I told myself I wouldn’t write a post about lack of sleep. So cliché. Every parent who talked with us before or after her birth had at least one of these two pieces of advice, if not both :
Enjoy every moment because it goes by so fast
Get your sleep now (before) / Sleep when she sleeps (after)
I know every parent knows about the sleep issue. I suppose I could justify this post by saying that I’m informing our non-parent readers, but no amount of words really can prepare you for it. A few years ago we went to the Grand Canyon with a friend of ours. I can tell you about it, I can post a picture of it, but nothing can prepare you for the shear enormity and beauty of it until you actually go and see it yourself. Parenting, and lack of sleep are a Grand Canyon of life.
I resisted writing about sleep, until I realized that if I’m truly documenting the first days of her life, I would be remiss omitting it. Besides all the moments with her, sleep has had the most affect on everything in the last month.

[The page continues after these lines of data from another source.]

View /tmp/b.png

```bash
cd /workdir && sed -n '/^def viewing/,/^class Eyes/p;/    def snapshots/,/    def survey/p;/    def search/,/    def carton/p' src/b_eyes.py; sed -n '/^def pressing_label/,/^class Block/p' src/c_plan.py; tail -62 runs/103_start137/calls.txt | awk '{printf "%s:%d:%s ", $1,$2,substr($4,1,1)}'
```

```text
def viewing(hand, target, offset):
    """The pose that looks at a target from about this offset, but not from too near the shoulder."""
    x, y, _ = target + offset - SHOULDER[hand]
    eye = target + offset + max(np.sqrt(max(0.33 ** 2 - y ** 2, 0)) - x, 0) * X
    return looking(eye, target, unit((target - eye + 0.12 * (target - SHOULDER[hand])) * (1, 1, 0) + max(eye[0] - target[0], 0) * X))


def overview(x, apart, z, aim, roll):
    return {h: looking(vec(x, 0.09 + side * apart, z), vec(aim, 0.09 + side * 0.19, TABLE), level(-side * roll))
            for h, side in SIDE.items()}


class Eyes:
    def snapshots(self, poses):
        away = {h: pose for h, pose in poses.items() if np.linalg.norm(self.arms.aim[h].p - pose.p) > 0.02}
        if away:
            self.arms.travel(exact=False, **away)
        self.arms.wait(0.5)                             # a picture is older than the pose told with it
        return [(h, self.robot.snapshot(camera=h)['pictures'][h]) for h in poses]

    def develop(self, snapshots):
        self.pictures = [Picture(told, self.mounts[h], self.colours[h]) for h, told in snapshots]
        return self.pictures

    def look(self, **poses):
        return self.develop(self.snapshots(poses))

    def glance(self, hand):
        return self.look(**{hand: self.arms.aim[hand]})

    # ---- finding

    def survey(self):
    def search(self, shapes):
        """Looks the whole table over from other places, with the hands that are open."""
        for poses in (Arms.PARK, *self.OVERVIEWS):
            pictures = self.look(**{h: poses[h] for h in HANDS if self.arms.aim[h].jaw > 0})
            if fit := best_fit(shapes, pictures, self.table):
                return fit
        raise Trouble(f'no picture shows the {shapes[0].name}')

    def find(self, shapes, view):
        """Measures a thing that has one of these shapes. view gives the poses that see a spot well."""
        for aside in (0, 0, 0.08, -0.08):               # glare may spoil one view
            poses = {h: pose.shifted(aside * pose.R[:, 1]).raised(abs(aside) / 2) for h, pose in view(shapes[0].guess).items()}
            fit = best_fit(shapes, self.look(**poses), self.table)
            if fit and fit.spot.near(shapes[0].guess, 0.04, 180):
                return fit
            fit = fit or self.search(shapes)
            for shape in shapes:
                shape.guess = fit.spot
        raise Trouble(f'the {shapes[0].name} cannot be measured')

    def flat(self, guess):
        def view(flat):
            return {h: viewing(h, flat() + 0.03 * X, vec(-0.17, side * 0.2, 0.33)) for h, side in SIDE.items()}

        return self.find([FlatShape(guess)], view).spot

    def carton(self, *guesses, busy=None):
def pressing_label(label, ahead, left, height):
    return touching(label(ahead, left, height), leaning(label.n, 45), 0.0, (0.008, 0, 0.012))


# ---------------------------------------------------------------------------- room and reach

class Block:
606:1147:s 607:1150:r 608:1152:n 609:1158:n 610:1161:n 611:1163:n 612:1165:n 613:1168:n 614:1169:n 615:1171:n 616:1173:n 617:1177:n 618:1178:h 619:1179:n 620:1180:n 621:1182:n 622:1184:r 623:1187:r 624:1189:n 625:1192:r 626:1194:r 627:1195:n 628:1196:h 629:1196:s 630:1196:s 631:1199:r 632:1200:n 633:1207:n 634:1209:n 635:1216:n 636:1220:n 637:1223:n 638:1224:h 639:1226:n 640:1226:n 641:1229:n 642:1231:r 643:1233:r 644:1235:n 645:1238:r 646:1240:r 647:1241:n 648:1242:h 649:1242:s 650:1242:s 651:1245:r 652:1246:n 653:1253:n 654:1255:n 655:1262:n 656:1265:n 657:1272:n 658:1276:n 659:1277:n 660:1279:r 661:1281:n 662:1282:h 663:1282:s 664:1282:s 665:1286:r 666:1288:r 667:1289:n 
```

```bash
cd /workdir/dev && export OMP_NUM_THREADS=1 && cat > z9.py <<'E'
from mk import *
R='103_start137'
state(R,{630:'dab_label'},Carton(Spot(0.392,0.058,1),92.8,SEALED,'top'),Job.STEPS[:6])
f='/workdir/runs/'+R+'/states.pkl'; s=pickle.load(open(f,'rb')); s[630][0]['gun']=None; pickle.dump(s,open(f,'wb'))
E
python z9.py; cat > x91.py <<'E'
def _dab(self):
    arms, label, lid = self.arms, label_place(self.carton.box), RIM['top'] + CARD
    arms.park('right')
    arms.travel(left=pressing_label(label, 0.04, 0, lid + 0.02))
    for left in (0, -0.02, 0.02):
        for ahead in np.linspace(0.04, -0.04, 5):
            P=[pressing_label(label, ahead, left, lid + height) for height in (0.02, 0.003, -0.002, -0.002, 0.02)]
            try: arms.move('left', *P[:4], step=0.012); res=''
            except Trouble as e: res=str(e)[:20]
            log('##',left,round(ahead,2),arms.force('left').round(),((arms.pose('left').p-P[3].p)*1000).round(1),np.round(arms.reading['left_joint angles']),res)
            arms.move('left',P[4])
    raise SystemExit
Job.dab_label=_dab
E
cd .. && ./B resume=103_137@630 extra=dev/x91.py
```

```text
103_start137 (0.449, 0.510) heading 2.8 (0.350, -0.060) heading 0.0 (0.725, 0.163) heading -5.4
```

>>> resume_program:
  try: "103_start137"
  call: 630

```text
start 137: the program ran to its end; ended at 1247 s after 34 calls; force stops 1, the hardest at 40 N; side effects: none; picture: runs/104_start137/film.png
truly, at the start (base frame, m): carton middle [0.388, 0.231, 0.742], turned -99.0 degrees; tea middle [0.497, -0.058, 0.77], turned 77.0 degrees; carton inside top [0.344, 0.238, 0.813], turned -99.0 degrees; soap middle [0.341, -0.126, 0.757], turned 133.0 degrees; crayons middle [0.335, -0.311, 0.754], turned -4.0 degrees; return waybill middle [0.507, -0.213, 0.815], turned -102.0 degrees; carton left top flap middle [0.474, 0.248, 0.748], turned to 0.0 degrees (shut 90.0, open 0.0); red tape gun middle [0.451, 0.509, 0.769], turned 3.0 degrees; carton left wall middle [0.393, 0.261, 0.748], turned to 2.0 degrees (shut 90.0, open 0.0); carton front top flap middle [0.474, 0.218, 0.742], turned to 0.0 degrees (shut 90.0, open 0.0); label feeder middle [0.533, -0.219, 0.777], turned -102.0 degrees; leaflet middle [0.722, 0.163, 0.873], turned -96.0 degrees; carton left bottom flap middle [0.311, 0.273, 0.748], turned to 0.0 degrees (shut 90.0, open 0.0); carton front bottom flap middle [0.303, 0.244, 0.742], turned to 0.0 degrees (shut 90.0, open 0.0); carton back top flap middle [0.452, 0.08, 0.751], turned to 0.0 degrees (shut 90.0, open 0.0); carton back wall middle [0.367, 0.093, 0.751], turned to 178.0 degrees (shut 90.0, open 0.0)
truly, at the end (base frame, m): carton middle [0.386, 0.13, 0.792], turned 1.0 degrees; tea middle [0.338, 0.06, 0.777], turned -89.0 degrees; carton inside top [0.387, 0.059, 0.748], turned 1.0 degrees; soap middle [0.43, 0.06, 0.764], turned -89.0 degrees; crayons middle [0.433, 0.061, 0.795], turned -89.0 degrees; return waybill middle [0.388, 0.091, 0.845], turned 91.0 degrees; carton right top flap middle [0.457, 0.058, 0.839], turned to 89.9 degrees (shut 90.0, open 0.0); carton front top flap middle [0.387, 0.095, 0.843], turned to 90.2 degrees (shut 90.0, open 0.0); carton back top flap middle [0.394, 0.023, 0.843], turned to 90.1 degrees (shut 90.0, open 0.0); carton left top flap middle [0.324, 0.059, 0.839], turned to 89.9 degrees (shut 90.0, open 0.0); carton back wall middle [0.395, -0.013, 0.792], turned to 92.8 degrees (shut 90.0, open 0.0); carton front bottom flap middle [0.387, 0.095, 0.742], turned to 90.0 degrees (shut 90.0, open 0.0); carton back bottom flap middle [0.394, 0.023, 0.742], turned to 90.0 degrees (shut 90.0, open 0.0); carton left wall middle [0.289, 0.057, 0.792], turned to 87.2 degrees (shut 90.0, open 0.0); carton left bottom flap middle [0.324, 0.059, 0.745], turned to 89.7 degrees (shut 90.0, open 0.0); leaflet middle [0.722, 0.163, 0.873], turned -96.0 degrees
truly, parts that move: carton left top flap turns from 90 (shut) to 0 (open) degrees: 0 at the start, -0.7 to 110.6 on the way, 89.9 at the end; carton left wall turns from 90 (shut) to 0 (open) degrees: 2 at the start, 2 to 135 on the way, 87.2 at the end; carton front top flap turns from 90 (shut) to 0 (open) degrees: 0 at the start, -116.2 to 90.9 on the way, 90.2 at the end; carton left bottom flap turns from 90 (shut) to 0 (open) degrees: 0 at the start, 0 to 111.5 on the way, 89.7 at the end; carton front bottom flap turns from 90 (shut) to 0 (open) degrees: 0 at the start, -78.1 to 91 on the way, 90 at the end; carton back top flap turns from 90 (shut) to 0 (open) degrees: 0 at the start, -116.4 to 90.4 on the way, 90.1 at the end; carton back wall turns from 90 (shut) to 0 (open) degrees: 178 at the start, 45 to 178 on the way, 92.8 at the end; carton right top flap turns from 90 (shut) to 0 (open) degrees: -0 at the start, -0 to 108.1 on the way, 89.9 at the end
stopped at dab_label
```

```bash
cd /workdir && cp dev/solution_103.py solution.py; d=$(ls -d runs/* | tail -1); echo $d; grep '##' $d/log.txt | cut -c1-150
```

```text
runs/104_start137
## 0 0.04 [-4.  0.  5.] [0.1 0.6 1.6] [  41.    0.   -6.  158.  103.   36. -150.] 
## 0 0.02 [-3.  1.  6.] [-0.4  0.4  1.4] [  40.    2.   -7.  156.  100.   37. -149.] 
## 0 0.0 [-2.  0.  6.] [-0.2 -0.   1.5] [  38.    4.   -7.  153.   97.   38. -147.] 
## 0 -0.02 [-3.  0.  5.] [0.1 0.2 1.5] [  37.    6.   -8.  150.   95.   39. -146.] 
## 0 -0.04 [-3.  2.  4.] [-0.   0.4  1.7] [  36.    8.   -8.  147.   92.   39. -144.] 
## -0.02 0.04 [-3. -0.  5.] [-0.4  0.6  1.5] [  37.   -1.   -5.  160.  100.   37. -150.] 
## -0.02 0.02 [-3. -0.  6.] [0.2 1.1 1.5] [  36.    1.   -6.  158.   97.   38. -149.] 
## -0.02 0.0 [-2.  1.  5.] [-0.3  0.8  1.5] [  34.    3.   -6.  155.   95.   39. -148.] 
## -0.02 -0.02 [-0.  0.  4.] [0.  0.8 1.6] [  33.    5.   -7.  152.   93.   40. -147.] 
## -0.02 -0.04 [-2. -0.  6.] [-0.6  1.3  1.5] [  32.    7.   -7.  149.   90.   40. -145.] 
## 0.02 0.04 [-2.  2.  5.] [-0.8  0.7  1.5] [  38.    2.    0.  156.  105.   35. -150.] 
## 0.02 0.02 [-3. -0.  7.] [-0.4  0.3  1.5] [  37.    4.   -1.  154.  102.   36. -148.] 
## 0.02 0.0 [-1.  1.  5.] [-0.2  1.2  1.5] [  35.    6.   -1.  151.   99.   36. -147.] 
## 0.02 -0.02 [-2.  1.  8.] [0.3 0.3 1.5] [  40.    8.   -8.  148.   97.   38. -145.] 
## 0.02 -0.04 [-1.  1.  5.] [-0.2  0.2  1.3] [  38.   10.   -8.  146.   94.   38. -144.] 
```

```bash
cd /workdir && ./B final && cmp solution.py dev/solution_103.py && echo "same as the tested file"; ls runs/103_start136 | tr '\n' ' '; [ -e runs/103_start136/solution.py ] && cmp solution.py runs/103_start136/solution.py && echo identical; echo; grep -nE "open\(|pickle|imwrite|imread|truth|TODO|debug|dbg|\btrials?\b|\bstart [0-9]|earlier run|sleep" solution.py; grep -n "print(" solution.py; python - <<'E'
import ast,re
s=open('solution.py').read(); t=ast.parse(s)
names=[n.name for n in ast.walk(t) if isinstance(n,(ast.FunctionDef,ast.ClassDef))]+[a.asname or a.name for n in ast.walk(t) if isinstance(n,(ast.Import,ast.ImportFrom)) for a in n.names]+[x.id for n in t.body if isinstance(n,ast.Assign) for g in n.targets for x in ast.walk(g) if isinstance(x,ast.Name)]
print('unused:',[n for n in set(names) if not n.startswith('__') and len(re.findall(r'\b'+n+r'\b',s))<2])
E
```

I’ve come up with five levels of sleep deprivation; Kids on Sugar, Zombie, Falling Down, Smashing Pumpkins Fan and Grandpa.
Kids on Sugar – You ever see kids hopped up on sugar? They run around like crazy and when they crash, they crash hard. This is the highest level sleep deprivation. When the baby cries, you wake up really fast, and are moving around like crazy, making bottles, changing diapers, rocking her back to sleep, etc. Then, when you lie your head down, you’re out.
Zombie – Pretty self explanatory. You go through the motions. Daylight bothers you. Your face sags. You’re wearing the same clothes as yesterday and don’t care. You grunt.
Falling Down – Not literally. I’m actually referencing the movie Falling Down. You have the same temperament as Michael Douglas’s character. It makes perfect sense to start shooting the ceiling of McDonald’s with an Uzi because you arrived there five minutes after 10:30. You arrived late because you had to change a diaper and feed the baby, and now they are telling you that you can’t get breakfast. The sleep deprivation has turned off the rational part of your brain.
Smashing Pumpkins Fan – Or you could call this Gen Xer. You’re technically awake and alive, but your general response to everything is “meh” or “whatever”. This stage is super awesome when both parents are in it.
“What would you like to do for dinner?”
“I don’t know”
“How about you pick up something”
” Fine. What do you want?”
Grandpa – The last stage, the stage you’ll probably be in for years. You function normally in everything…except sitting in a recliner. A recliner will automatically make you nap.
I’ve passed through all these phases up to Smashing Pumpkin Fan, where I am currently. Once she begins to sleep through the night I’ll gently drift into Grandpa mode. Kids on Sugar and Falling Down are the worst. Zombie is OK because your brain isn’t working well enough to know that you’re tired.
In case you’re wondering, no I did not shoot up a McDonalds. No, my Falling Down irrational moments were on the road. I would become irate at those “inconsiderate” drivers who would not signal their lane changes with their turn signal. This was a crime worthy of months, if not years in jail.
I started to write a post on God’s plan when it came to the first month of baby. There are so many things during the birth and first few days that happen that point to divine intervention, but I always got stuck on the sleep. I mean, what sense does it make to have zombies taking care of infants those first few days? Why make everything in life harder by making parents sleepy? Perhaps that’s the point though. I like to do many things during a day, but those first couple of weeks of tiredness really squelched that. Instead, all my waking effort went into baby care. Perhaps it was God’s little reminder that I can’t be selfish and pamper myself. You have a bigger responsibility now. You will have only enough strength to do what is necessary.
Now that I’m past the worst (knock on wood), I can start adding things back into my life. Writing posts. Reading a book. Getting a haircut (this mop top is killing me!) I’m first going to start with the most important activity I can think of. I’m going to take a nap.